Dr Adhikari added that the fractionation of palm oil can yield over 10 different products, most of which can be used for different food applications, and it would be difficult to find a single replacement that can replicate all of these functions.

“I am not saying that only palm oil can be used to produce these products, of course, [but] currently palm oil is being used for so many applications due to its unique versatility – and in nature, there are very limited, if any, oils which possess these sorts features to allow for all these applications,”​ he said.

“At present, over 50% of packaged food products in supermarkets are made using palm oil [and coupled with] its globally competitive pricing, it is one of the most globally used commodities [and replacing it would be difficult].”

That said, there are many food companies especially in the west which are attempting to do just that, though with limited applications at a time, with ‘Palm Oil Free’ or ‘No Palm Oil’ labelling​ becoming a prominent trend for products in some markets, a phenomenon that the MPOC is trying to initiate action against.

One example is Australian chocolate brand Darrell Lea​ which announced that it had become the ‘first homegrown chocolate brand to go 100% palm oil free’​ by replacing palm oil with sunflower oil, whereas and even big brands such as Cadbury have bowed to consumer pressure in some countries like New Zealand and removed palm oil from their chocolates. Palm oil is still being used in products made in Asian countries such as Indonesia or Malaysia.
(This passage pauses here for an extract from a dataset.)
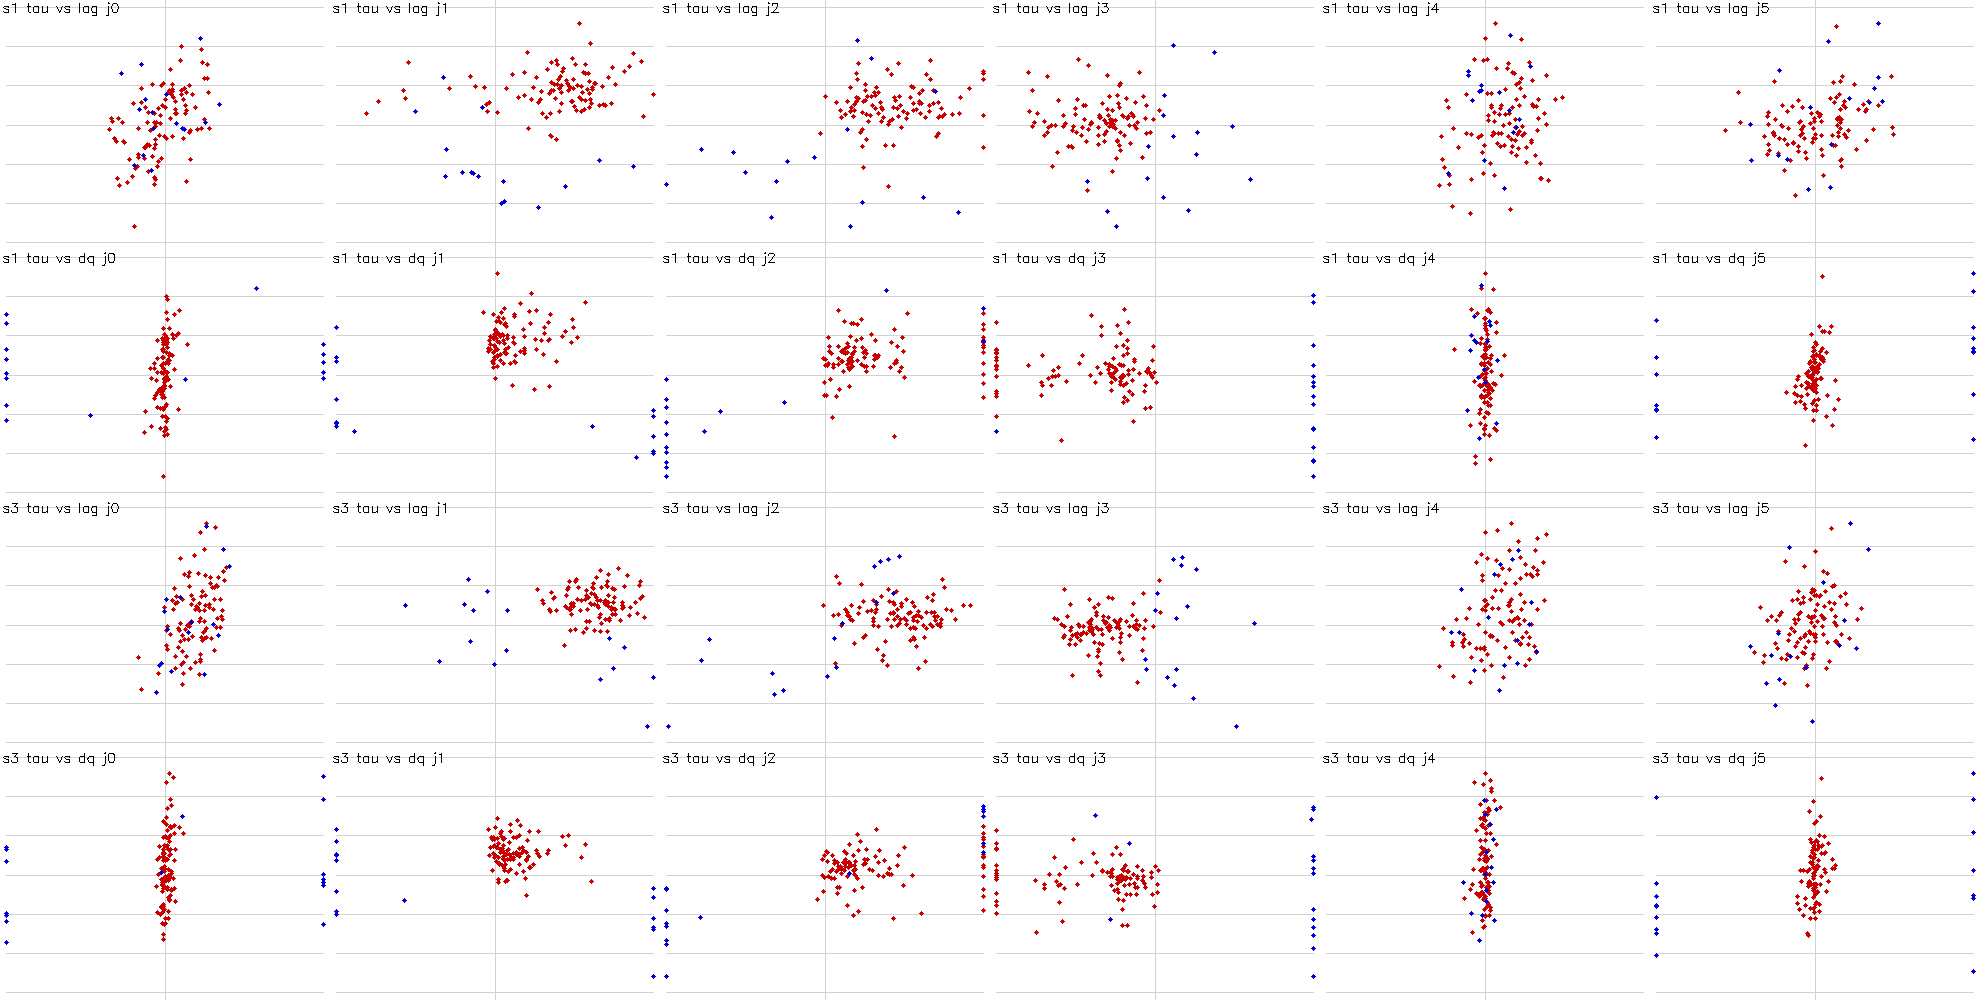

Solutions beyond a boycott

Speaking at the same event, Malaysian Palm Oil Board (MPOB) Head of Analytical and Quality Development Unit Dr Azmil Haizam Ahmad Tarmizi added that due to the widespread use of palm oil, there needs to be better solutions to handling issues that governments such as the EU are fearing, such as food safety concerns - as opposed to boycotts or completely stopping the use of palm oil.

“Food safety is extremely important to the Malaysian palm oil industry as 89% of our palm oil is exported and 85% is used in food applications, so we take this very seriously,”​ he said.

“We are aware that in recent years, one of the chief concerns particularly in the EU regarding palm oil has been about its 3-MCPD esters content [and] we have been taking steps to overcome this.

“The Malaysian government has granted some RM50mn (US$12mn) to the industry to analyse the issue and perform trials to mitigate 3-MCPD, and after researching, we found a strong correlation between the levels of chloride (due to contamination) and 3-MCPD in the palm oil.

As a result, MPOB has cautioned mills and refineries to reduce or remove the use of any chlorinated bleach, and also implemented a palm oil ‘washing’ step in refineries to remove chloride.

“Implementation of the ‘washing’ has driven chloride levels down from 7ppm to 1.3ppm after washing, which corresponded in a drop of 3-MCPD levels from 2.61ppm before washing to 0.85ppm after washing,”​ said Dr Azmil.

“That’s a 81.2% drop in chloride content and 67.4% reduction in 3-MCPD levels. Importantly, current EU food safety guidelines place 3-MCPD limits for seed oils at 1.25 parts per million (ppm) and for other vegetable oils at 2.5ppm, so this would place palm oil below this limit.

“Of course, if palm oil mills have the capacity to do quality assurance such that their crude palm oil contains no chloride, then this washing step can be omitted, but at present it is what works.”

He also stressed that in their research, MPOB has also found that high 3-MCPD levels are also found in other oils such as olive oil, walnut oil and peanut oil, ‘so it is not just palm oil that needs to improve on this’​.